The student newspaper also reported that $6.8 million of Harvard’s contributions were “community benefits credits,” which are calculated based on the amount that Harvard’s existing initiatives financially benefit Boston residents. This means that less than half of Harvard’s contributions came from discretionary funds.

And in Providence, Mayor Brett Smiley said earlier this month that the city’s PILOT program with Brown University, which expires this spring, should be expanded. Smiley is specifically seeking a change in state law that would tax properties rented out by tax-exempt universities to for-profit commercial tenants.

Brown spokesman Brian Clark told the WPRI news station that the Ivy League school paid $2.4 million last fiscal year for its commercial buildings and spaces.

Asked if the school would be willing to contribute more, Clark said the university is “proud of the significant number of ways” the school supports the city.

Ideally, Payne said Charlottesville and UVa would rise to the occasion and be one of the success stories.

“It’s just a question of ‘Does UVa have the will and desire to figure out how they’re going to make the program happen?’” Payne said. “One thing the university often responds with is ‘We’re a public university and we receive public money.’ The important context is that the university budget is only about 15% public money from the General Assembly. So the vast majority is not public and they do have the ability to allocate some of that to a PILOT program.”

Payne said part of the next steps toward enacting a PILOT program would be an education campaign to illustrate how the university could help support the community where it is located.

That’s a community where officials have been trying to cope with what they themselves have identified as a housing “crisis” since at least 2009.

The median sales price for a single-family residence in the Charlottesville area sits at about $400,000 today, according to the latest numbers from the Charlottesville Area Association of Realtors.
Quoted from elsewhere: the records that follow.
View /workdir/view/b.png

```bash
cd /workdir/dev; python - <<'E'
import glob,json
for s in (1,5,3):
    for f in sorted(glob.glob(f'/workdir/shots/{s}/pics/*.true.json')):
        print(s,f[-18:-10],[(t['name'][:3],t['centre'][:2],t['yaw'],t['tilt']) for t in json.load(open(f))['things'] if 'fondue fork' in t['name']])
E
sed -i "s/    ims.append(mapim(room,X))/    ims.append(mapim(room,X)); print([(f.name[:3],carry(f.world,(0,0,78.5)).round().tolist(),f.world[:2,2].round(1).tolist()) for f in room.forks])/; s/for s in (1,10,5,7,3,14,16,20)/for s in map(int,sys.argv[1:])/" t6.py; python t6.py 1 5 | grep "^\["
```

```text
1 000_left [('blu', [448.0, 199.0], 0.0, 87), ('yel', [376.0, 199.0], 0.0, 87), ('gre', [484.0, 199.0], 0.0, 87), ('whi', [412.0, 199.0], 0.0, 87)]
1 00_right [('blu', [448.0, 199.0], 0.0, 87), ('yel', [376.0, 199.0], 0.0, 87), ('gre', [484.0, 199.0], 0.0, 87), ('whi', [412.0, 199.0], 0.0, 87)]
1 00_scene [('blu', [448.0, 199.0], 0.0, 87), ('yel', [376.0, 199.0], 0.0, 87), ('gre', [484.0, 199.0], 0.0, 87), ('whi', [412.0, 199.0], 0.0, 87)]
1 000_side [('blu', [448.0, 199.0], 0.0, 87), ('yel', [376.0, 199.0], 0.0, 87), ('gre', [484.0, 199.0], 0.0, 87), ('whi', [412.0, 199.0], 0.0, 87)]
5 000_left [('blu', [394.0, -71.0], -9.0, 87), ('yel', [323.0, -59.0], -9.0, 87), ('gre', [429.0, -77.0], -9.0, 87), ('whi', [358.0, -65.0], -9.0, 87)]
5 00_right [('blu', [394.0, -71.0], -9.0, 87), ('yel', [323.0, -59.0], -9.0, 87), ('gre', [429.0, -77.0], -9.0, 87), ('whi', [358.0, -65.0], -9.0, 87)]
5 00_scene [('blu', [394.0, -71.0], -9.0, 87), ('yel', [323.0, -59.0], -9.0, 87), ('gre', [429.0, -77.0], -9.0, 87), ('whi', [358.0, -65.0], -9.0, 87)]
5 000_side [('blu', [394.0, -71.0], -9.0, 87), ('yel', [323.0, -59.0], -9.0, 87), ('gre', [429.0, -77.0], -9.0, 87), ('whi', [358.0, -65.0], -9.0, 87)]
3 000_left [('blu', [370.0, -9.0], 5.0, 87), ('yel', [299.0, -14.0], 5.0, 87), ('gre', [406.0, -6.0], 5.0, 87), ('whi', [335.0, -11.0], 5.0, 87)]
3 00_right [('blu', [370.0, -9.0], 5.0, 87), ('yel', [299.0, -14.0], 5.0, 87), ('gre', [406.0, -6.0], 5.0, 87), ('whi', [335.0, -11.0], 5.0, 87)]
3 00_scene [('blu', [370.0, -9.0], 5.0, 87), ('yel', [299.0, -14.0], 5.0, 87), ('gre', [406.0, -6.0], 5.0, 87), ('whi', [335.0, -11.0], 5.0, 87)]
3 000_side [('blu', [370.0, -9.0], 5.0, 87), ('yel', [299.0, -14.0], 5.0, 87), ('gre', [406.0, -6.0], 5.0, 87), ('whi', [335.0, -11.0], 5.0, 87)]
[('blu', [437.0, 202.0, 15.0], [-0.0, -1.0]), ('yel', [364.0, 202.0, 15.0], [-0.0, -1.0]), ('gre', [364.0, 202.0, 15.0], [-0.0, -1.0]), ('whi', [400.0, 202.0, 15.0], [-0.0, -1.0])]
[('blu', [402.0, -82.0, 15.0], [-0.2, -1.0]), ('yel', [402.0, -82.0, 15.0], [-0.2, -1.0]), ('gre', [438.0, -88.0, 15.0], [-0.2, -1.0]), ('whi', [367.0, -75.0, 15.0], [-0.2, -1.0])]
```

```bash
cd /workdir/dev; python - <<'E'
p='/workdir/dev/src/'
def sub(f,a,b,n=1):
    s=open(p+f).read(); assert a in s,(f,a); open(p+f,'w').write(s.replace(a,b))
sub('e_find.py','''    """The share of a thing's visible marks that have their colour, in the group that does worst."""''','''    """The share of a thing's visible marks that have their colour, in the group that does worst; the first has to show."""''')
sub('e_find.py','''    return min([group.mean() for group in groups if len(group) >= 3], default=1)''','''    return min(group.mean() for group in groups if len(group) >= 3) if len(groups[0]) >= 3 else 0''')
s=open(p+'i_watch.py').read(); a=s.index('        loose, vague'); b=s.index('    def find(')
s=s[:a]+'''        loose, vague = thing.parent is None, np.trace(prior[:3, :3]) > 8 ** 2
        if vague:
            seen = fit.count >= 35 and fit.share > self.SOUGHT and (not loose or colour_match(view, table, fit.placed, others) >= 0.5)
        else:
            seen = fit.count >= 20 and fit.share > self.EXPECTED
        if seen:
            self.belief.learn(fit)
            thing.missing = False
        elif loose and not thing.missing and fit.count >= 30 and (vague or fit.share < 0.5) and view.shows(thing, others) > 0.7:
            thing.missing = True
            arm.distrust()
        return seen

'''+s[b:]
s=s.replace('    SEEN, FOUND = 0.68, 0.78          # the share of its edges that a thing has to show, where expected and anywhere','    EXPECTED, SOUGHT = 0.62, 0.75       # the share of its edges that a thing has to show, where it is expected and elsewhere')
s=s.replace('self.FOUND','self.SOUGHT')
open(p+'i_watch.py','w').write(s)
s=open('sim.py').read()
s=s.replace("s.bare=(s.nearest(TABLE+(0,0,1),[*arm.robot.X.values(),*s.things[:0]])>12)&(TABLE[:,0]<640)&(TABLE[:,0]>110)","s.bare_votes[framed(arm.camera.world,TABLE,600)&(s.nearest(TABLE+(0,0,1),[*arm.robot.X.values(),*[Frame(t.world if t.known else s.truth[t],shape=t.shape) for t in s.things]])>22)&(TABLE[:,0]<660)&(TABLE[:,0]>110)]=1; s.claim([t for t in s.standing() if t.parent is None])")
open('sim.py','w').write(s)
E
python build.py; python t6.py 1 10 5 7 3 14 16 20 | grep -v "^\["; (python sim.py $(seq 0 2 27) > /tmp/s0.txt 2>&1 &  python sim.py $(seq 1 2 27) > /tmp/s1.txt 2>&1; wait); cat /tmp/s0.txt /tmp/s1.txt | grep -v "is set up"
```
The median income in the city is $31,161, according to 2020 census figures. The annual salary needed to afford a $400,000 house is at least $165,000, according to fintech company SoFi.

With more than 28,000 employees, UVa is the No. 1 employer in Charlottesville, where the population reached 51,278 in 2022, according to the latest data from the Weldon Cooper Center at the University of Virginia, which studies population demographics.

Payne said he believes that the community would support a PILOT program if they were exposed to the hard numbers and the potential benefit of university dollars flowing into the city’s housing and education programs.

“I think for it to happen really requires building education and support in the community that this is something that’s been done across the country,” Payne said. “It’s something that UVa has the ability to do, there are the benefits it could have for housing and education while building momentum in the city. For the university student body, alumni and faculty, this is something we really want to see UVa take action on.”

Payne said he believes the push for the PILOT program will be similar to the push for a living wage for faculty members.

After students, staff, faculty and community members lobbied the university, UVa announced in 2019 it would begin paying all full-time, benefits-eligible employees in its academic division and medical center “a living wage of at least $15 an hour.”